Daniel leaned back, resting his shoulders against the smooth wall. The light here was dim, only a few kerosene lamps to give us illumination. Under them, Daniel’s hair was very dark, his eyes midnight blue, and I noticed a few lines about his mouth I hadn’t seen before.
“If you mean why did I traipse through the servants’ hall with your butler this afternoon—I sent word to Lord Rankin asking if I could be there,” Daniel said, copying my quiet tone. “He’s letting me look into the death of the kitchen maid.”
“Is he?” I asked in surprise. “So he has some concern for it after all.” My outrage returned. “He tried to give me the sack, the wretched man.”
Daniel frowned as he lifted his glass and took a noisy sip. “That might be a good thing, actually.”
I sent him an indignant look. “Me on the streets begging for a position? Hardly good, Mr. McAdam.”
“I mean good because Rankin’s behavior shows he does not suspect that you and I are allied. I do not want him to know. Also, it would be safer for you if you were gone from that house.”
I deliberately ignored his last statement “Allied?” I turned my glass around the table. “Are we allied?”
“I hope we are friends.” Daniel studied me in that way he had—watching, and calculating the effect of every one of his words.
“Do not try to turn me up sweet,” I admonished. “We are not like them.” I motioned with my eyes at the couple who had their heads together. They were not kissing—I hoped they had the sense to refrain from that in a public place—but they were quite taken with each other.
Daniel had kissed me before. More than once. I’d allowed it, but I was no longer certain it had been wise. The glint in his eyes told me he remembered the kisses, and remembered them well.
“I di
d not say so. Friends, I meant, Mrs. H.”
“Mrs. Holloway,” I said. “I do not know why my name has degenerated to a single letter.”
“A sign of affection.” Daniel took another sip of ale. As he did, I saw him . . . change.

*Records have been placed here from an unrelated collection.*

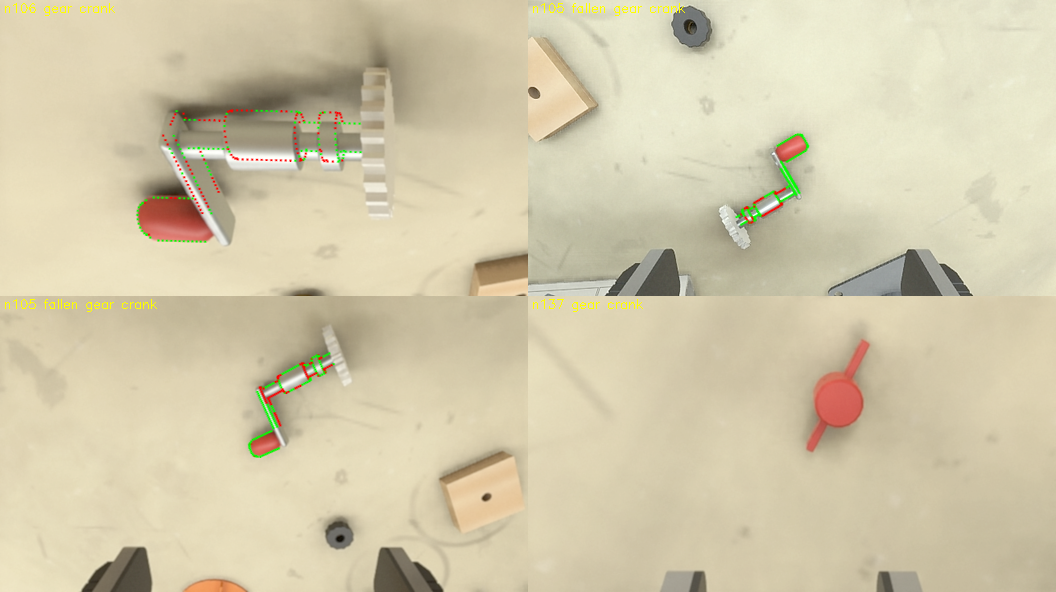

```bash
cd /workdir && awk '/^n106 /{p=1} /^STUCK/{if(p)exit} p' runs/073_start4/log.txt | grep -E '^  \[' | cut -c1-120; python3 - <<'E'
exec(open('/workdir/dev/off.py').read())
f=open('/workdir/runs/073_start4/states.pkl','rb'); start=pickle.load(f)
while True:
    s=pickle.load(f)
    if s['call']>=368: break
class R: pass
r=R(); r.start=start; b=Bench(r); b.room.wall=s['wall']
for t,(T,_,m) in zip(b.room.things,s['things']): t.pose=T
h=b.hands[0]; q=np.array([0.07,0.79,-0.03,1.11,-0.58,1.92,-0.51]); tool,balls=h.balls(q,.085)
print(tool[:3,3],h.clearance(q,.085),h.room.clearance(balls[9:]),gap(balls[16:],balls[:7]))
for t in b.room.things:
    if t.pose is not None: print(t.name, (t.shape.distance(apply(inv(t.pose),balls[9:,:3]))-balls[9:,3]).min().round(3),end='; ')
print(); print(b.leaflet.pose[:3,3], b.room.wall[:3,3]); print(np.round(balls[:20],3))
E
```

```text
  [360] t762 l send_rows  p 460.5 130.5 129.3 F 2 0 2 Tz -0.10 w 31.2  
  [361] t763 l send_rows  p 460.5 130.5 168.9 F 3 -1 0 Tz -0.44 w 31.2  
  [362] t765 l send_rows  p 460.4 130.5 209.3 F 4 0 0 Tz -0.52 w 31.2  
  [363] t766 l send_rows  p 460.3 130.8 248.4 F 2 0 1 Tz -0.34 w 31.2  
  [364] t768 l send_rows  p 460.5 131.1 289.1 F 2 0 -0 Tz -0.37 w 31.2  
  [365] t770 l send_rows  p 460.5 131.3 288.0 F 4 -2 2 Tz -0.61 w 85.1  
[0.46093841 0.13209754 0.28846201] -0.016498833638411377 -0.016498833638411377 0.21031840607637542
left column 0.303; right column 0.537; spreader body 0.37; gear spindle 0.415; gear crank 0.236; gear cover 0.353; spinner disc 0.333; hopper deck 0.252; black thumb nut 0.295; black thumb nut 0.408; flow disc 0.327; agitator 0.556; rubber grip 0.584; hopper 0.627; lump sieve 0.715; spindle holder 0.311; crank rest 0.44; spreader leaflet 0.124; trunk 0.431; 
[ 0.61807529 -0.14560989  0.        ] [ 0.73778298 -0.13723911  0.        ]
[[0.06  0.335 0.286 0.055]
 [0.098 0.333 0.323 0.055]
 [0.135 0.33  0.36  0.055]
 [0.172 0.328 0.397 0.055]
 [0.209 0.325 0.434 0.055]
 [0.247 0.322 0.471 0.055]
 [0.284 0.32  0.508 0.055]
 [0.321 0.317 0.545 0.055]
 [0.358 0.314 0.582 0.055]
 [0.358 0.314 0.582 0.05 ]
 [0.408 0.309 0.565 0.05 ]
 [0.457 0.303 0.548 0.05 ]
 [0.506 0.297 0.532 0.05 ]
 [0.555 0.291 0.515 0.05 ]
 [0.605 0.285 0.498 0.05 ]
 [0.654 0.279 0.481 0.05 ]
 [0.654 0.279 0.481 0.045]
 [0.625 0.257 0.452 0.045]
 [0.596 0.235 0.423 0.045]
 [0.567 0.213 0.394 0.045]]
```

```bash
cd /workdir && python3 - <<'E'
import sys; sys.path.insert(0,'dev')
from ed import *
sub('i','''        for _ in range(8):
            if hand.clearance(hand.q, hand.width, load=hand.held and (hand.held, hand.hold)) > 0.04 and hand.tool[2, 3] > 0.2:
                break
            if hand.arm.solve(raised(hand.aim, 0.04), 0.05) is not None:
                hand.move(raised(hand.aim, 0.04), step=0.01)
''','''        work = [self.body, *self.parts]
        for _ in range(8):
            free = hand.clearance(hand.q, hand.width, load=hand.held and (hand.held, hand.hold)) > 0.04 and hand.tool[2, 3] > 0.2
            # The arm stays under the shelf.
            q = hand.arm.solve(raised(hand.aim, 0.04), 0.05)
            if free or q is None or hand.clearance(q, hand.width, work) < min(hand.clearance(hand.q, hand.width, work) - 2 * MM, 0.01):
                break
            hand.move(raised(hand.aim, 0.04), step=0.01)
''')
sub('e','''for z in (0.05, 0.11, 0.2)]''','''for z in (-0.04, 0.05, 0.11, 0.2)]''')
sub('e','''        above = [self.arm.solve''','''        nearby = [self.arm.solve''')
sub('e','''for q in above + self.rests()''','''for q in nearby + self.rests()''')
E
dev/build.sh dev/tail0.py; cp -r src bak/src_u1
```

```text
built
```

Outwardly, he remained exactly the same—a working man in a coat of a thick weave somewhat threadbare at the elbows and frayed at the collar. A black kerchief tied around his neck exposed a bit of brown throat above his heavy cotton shirt. His hat lay crumpled on the bench next to him, and his square-toed booted feet rested near my bench.
Daniel’s appearance remained the same, but his eyes quieted and grew more thoughtful, his countenance smoothing into that of the man I’d seen upstairs in Lord Rankin’s study. Gone was the roguish twinkle in his eyes and his lopsided smile. The man across from me now was one who gazed out at life in all its ugliness and vowed to use the power he had to do something about it.
I no longer wondered that the inhabitants of Lord Rankin’s household hadn’t recognized Daniel when he’d visited in a polished suit and greatcoat. I’d never have known who he was in Lord Rankin’s study if he hadn’t turned around. Even then, I might not have recognized him had I not already seen him in both guises.
I slid my ale aside and leaned across the table. “By the bye, who did let you into the house last night? It could not have been Mr. Davis—he’d have known you straight off when you came ’round this morning.”
Daniel continued to look somber. “The girl you call Sinead—she let me in herself.”
My eyes widened in astonishment. “She did no such thing. Mr. Davis would never let a kitchen maid answer the front door. No maid, in fact. Footmen answer the doors, guide guests about, and serve meals—Mr. Davis might be chatty, but he does know how to instruct a household.”
Daniel shrugged. “Perhaps she was commanded to by Lord Rankin. I know only that it was she who admitted me and showed me upstairs to the study.”